Il voit son propre mystère !
Il Se reconnaît.
Parce qu’Il voit l’humanité qui baptisée,
traverse tant et tant de déserts
pour rejoindre la terre promise, la patrie de l’Amour.

Et où est la manne ?
Jésus Lui-même est la manne de nos déserts.
Quand le cœur devient sec ;
quand l’amour s’assèche
comme une source qui ne donne plus d’eau ;
quand la faim d’aimer nous brûle de douleur,
c’est dans l’Eucharistie que nous trouvons le Pain de la Vie,
le Pain qui nourrit l’amour,
le Pain de notre bonheur.

Bonheur véritable, parce que c’est le bonheur d’aimer,
le bonheur partagé,
le bonheur de donner vie autour de soi,
le bonheur de s’offrir.

Le même film montre l’un des deux prêtres se jeter à la mer
pour tenter de sauver des chrétiens que les bourreaux japonais
viennent de jeter à l’eau, pieds et mains liés, pour qu’ils se noient.
Le prêtre se noie lui aussi…
Il disparaît « Ma vie nul ne la prend,
mais c’est moi qui la donne » (Jn 10,18)
Il meurt martyr.
L’Eucharistie célébrée et reçue
l’a emporté dans le plus grand amour.
Se noyer… c’est sa messe… C’est en Dieu qu’il s’est noyé.
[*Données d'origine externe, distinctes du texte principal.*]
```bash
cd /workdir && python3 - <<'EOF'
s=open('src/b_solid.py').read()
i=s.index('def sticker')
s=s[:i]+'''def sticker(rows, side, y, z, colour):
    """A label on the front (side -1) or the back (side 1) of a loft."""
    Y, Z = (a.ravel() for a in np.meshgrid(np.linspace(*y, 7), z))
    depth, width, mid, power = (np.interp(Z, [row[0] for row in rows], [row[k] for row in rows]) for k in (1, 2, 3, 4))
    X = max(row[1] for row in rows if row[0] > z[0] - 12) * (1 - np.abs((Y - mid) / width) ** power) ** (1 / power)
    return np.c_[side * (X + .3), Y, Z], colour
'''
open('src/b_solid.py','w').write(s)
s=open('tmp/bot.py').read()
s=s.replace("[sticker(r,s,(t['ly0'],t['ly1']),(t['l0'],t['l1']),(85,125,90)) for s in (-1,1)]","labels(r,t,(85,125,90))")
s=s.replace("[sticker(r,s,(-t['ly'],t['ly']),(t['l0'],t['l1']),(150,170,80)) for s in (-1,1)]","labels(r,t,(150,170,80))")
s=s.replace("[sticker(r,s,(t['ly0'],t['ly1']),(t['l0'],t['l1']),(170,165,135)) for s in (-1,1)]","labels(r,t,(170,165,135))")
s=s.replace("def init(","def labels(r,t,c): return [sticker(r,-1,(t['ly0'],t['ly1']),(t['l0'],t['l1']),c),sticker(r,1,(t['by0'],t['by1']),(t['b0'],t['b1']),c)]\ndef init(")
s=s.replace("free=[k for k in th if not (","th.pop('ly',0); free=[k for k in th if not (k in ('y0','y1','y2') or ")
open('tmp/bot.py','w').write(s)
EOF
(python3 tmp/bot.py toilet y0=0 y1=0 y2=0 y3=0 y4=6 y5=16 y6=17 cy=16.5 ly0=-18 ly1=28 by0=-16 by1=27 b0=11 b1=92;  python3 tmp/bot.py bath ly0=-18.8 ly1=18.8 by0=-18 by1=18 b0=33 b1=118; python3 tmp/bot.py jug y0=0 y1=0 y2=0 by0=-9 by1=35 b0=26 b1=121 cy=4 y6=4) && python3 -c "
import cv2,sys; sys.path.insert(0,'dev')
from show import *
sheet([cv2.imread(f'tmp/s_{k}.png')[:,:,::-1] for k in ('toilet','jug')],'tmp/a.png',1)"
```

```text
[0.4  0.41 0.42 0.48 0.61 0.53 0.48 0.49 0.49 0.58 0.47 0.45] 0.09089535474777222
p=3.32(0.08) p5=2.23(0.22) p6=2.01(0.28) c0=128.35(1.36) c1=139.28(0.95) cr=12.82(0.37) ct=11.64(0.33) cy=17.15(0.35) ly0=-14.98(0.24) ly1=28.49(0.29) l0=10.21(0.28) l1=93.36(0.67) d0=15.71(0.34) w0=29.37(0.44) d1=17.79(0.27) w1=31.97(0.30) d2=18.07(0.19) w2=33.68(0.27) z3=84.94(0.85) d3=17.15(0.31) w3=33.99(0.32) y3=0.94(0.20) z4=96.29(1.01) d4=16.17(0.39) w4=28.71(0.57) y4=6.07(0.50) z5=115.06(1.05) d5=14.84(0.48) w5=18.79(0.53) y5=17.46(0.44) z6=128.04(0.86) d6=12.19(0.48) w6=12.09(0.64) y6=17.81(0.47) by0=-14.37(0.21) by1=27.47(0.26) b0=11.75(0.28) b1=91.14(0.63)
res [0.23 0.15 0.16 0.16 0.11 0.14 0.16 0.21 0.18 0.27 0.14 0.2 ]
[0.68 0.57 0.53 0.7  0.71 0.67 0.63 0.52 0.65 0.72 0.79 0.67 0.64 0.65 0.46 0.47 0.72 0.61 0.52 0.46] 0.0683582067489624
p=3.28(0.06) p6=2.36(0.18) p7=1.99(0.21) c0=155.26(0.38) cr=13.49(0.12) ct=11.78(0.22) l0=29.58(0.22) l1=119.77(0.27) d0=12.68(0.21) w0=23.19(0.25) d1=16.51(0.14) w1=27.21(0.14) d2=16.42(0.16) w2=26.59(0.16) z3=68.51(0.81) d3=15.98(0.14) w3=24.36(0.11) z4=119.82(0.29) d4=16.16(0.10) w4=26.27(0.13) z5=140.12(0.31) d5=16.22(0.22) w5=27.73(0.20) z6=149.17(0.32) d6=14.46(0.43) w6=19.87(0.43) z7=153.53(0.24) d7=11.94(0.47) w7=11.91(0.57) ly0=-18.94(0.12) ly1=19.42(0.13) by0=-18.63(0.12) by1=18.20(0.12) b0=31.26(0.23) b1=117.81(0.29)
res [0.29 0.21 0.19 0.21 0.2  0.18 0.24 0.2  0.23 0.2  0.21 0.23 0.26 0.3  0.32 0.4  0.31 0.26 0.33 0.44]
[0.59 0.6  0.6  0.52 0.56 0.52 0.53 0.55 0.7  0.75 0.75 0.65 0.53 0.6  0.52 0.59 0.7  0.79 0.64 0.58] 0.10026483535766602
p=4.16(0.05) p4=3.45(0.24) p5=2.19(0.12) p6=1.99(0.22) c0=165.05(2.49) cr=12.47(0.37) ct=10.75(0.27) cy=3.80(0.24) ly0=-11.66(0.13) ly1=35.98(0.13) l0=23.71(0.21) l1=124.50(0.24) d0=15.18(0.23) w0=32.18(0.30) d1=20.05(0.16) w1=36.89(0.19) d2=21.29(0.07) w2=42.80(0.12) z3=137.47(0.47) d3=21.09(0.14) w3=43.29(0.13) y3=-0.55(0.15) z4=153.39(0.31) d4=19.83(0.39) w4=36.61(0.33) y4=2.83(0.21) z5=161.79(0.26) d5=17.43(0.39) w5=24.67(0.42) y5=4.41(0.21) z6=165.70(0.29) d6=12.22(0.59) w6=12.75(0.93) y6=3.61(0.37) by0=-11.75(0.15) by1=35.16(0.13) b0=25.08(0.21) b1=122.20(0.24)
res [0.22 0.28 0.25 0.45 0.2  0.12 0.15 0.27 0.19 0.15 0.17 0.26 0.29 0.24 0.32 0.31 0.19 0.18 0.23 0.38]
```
« Si vous ne mangez pas la chair du Fils de l’homme
et si vous ne buvez pas son sang,
vous n’avez pas la Vie en vous » dit Jésus (Jn 6,53).
« La Vie » … Quelle vie ?
Celle de l’âme qui rejaillit sur tout l’être.
Et la Vie de l’âme, c’est le pouvoir de se donner.
C’est l’action de grâce.
C’est cela que nous recevons quand nous célébrons l’Eucharistie
en étant vraiment présents au Sacrifice,
présents avec notre désir d’aimer.

Ne laisse pas ton désir d’aimer à la porte de l’église
quand tu y entres.
Ce n’est pas ce désir
que le Seigneur te demande d’immoler… au contraire.
Viens avec ton désir d’aimer
et tu trouveras dans l’Eucharistie les prémices du Ciel ;
tu trouveras ce que ton âme désire :
le bonheur qui est tout entier dans la Personne de Jésus,
dans son offrande.
Avec Marie, tu y communies.
Comme Marie, tu y communies.

Marie, apprends-nous à communier.
Montre-nous le chemin de la communion pour qu’avec toi,
nous connaissions le bonheur de l’Eucharistie.